そう思ってると、後ろでゆんゆんが何だか嬉しそうに呟いた。
「めぐみんが私のことを友達って言った……!」
その言葉に、ハンナは私のことを無言でじっと見つめてきた。私は目を逸らした。
「それだけで喜ぶなんて、その子は普段めぐみんにどんな扱いを受けてるの?」
「ちょ、人聞きの悪いことを言わないでくださいよ!ゆんゆんはぼっちを拗らせすぎて究極にチョロくなってるだけです。今日はそのぼっちのリハビリも兼ねて連れてきたんですよ」
「ぼっちにリハビリなんてあるのね……まあいいわ、とりあえず二人とも中に入ってよ」
ハンナにそう言われて、私たちは扉を開けて中へと進んで行った。
中は結構広くて、すでに多くの生徒が来ていた。やはりハッフルパフ生が多いが、レイブンクロー生にグリフィンドール生もそれなりにいた。少ないがスリザリン生もいる。
「あら、めぐみんじゃない。あなたも来てたのね」
「こっち来なよ。ケーキとかもあるよ」
会場を見て回っていると、あるテーブルから声がかかった。そちらを見ると、ラベンダーとパーバティが手招きして座っていた。
「二人とも、もう来てたんですね。ゆんゆん、向こうのテーブルに行きましょう。友達を紹介します」
「う、うん。そうね」
私はゆんゆんに声をかけて二人のいるテーブルに向かった。
「二人とも、紹介します。私の友人のゆんゆんです。拗らせぼっちなので言動が少しおかしいかもしれませんが、仲良くしてあげてください」
「めぐみんに言動がおかしいって言われたくないんだけど。えっと、紅魔ゆんゆんです。めぐみんとは幼馴染です。それで、あの、えっと……よろしくお願いします」
私に続いてゆんゆんが自己紹介をしようとして失敗していた。別に無理に色々なことを言う必要はないというのに、これが人馴れしていないぼっちという生き物ですか。
「私はパーバティ・パチルよ。よろしく。それと敬語はいらないわ」
「私はラベンダー・ブラウン。ゆんゆん、よろしくね。私にも敬語はいらないよ」
そんなゆんゆんに二人は簡単に自己紹介をしていた。何というか、コミュ力の差を見たような気がした。
「パチル……?もしかして、パドマと姉妹だったりする?あの、レイブンクローの一年生の」
「ええ、双子の妹よ。友達?」
「うん、同室なの。いつもよくしてもらってるわ」
「そう。

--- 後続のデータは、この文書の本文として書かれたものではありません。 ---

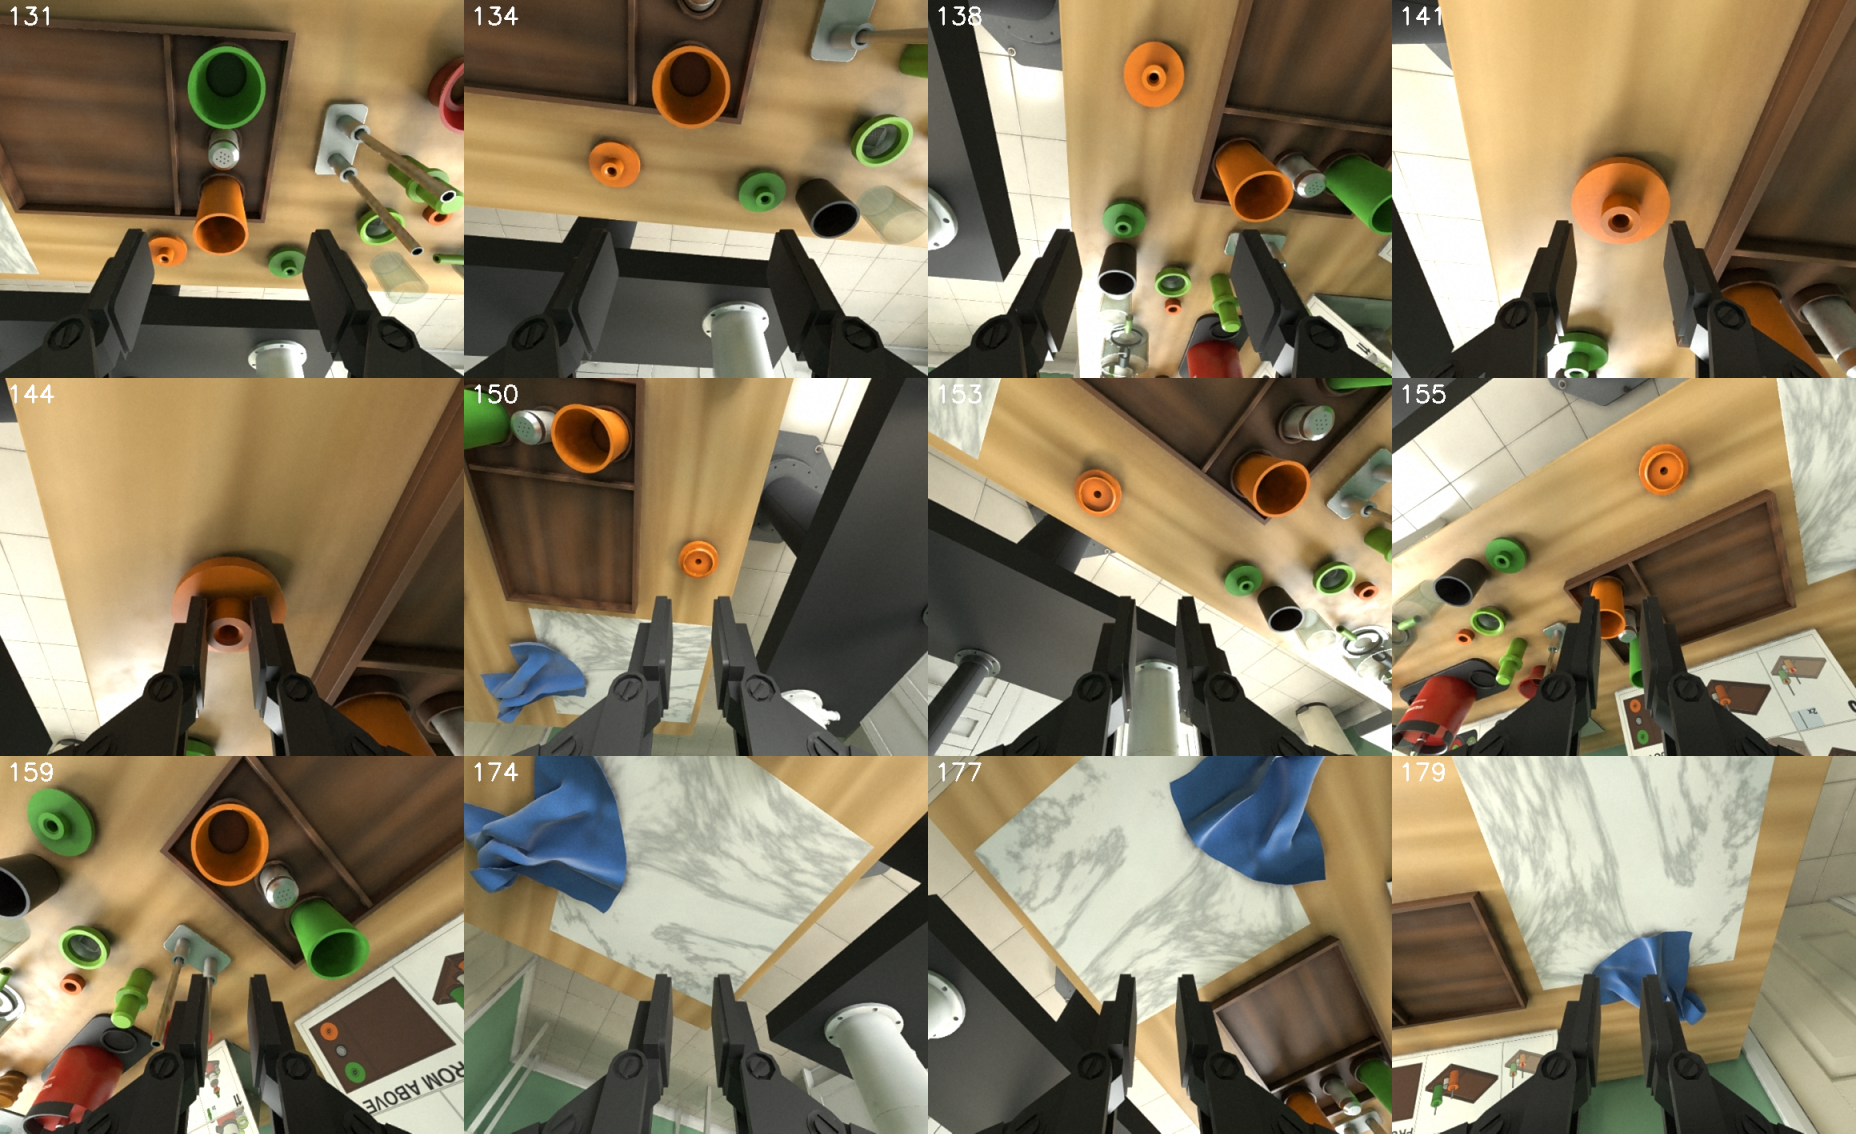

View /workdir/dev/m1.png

妹と仲良くしてもらってありがとうね」
そんなことを考えていると、パーバティとゆんゆんはそんなことを話していた。そういえばパーバティの妹とゆんゆんは同室でしたね。
「ところでゆんゆん、あなた今好きな人とかっている?」
パーバティとゆんゆんが話していると、ラベンダーが唐突にそんなことをゆんゆんに聞いた。
「え!?い、いや、いないけど」
「ラベンダー、何であなたはそうやって会ってすぐの人にそんなこと聞くのよ」
「女の子が仲良くなる手っ取り早い話題は恋バナだもの。そうだゆんゆん、この子はあのハリー・ポッターが好きなのよ。ミーハーよね」
「そうなの?ハリーってあのメガネの黒髪の子よね」
「前から違うって言ってるじゃない、ラベンダー。ゆんゆん、この子の言うことを信じちゃダメよ」
「そうは言ったって、前にクィディッチの時に自分のことを恋する乙女だって言ってたじゃない」
「そうなの?私は初恋もまだなのに、パーバティは大人なのね」
「恋する乙女という表現はどちらかというと少女的ですよ、ゆんゆん。どちらにせよパーバティがハリーのことを好きなのには変わりありませんが」
「めぐみんにゆんゆんまで……」
私たちがパーバティの反応を見て年相応の少女らしく楽しんでいると、パーバティが言った。
「いつも私ばっかりじゃない。たまには私じゃなくてラベンダー……は喜んで喋りそうね。そう、めぐみんの恋バナなんて新鮮で面白いんじゃないかしら」
パーバティはそう言って、私に話の流れを差し向けた。
「いいわね、それ。ほらめぐみん、吐いちゃいなさいよ。年頃の女の子なんだから浮いた話の一つや二つあるでしょ?」
「私もめぐみんのそういう話は気になるわね」
「というわけでめぐみん、観念しなさい」
そんなパーバティの言葉に乗る二人と、二人を見て勝ち誇った顔でこちらを見てくるパーバティ。いや、そんな顔で見られてもそんな話なんてないのですが。
「残念ながら私はそのような話のネタは持ってなくてですね」
「じゃあ好みは?男の人の好みくらいあるでしょ?」
「さあ、洗いざらいぶちまけなさい。精一杯恥ずかしがらせてやるわ」
私の言葉にそう被せてくる二人と目を輝かせてワクワクしているゆんゆん。というかパーバティは復讐する気満々ですか。
「好みと言っても普通ですよ。甲斐性のあるお金持ちで浮気もせず、常に上を目指して日々努力を怠らない誠実で真面目な人です」
「「「うわぁ……」」」
私がそう言うと、三人は口を揃えてそんな声を漏らした。
「夢がないわね。なんというか、11歳なのに甲斐性を考えてるところとか小生意気な雰囲気があるわ」
「そんな人いないわよ。もっと現実見よ?」
「めぐみんが苦労してるのは知ってるけど、友達同士の恋バナの好みに経済事情を入れるのはどうかと思う」
うるさいですね。こちとら現代社会で一日二食で両方ザリガニ定食というメニューを経験したことがあるのです。四の五の言ってる余裕なんてないのですよ。というかラベンダーにこの分野の話で現実を見ろと言われたのは割とショックなのですが。一番現実見てなさそうなのに。
「めぐみんったら欲張りね。でも安心して、我がハッフルパフ寮にちょうどそんな人がいるわよ」
三人が私の好みに辟易しているなか、後ろから声をかけてくる人がいた。振り向くと、そこにはハンナが立っていた。
「え、そんな人がいるのですか?」
「自分で言っておいてそれはどうなのよ。まあいいわ、連れてきてあげる」
そう言ってハンナは他のテーブルへと駆けて行った。